But the covert criminal prosecutions that are taking the cake are those of the former Commonwealth official known as Witness J, who was tried, convicted and sentenced by the ACT Supreme Court without the public knowing. and the transcript of the proceedings was then retained.

Judged under the pseudonym Alan Johns, Witness J appeared in court in 2018. The former intelligence officer had received a high-level security clearance. But following a periodic review, this was revoked due to concerns about his conduct and his job was subsequently terminated.

After losing his job, Witness J filed a series of complaints with the agency about his unfair treatment by unsecured means, which could have endangered the lives of others. And that led to him being taken into custody and charged with several counts of violating national security provisions.

Once the case uncovered, the secrecy surrounding it led commentators to reaffirm that secret trials have no place in a liberal democracy, like Australia, where open justice is seen as a key element of Right wing state.

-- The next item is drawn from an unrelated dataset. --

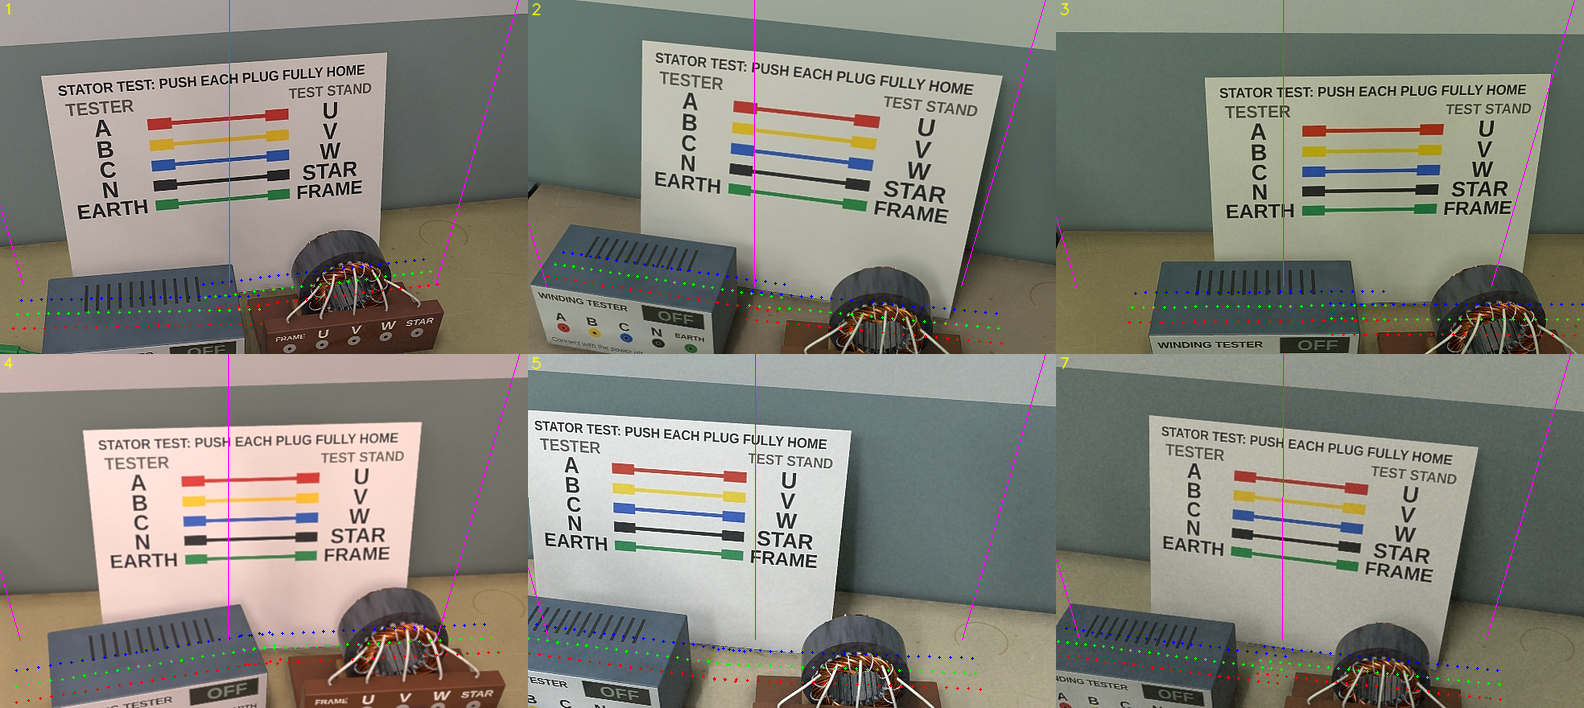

And due to widespread misgivings about the case, the Independent Observatory for National Security Law is currently reviewing the law allowing closed court proceedings, which is contained in Article 22 of the 2004 Law on National Security. information on national security (criminal and civil proceedings) (Cth).

Witness J pleaded guilty to five unknown counts which together were characterized as “abuse of classified information”. He was then sentenced to 2 years and 7 months imprisonment in the ACT, and was released after 15 months for good behavior.

“We only found out about this case by happy coincidence,” Human Rights Law Center (HRLC) senior lawyer Kieran Pender told Sydney Criminal Lawyers last week. And he added that it is promising that INSLM is now revising the secrecy provision.

Alan Johns’ trial only came to public attention after Witness J filed a complaint with the courts over a decision by Australian Federal Police to raid his cell in Alexander Maconochie Center in Canberra in February 2019 in order to confiscate a brief he had written.

In November of the same year, Senator Rex Patrick asked then-Attorney General Christian Porter about the case, who indicated in his response that he had given his consent for the prosecution to continue. , that all parties had accepted the confidentiality order, and that J chose his own lawyer.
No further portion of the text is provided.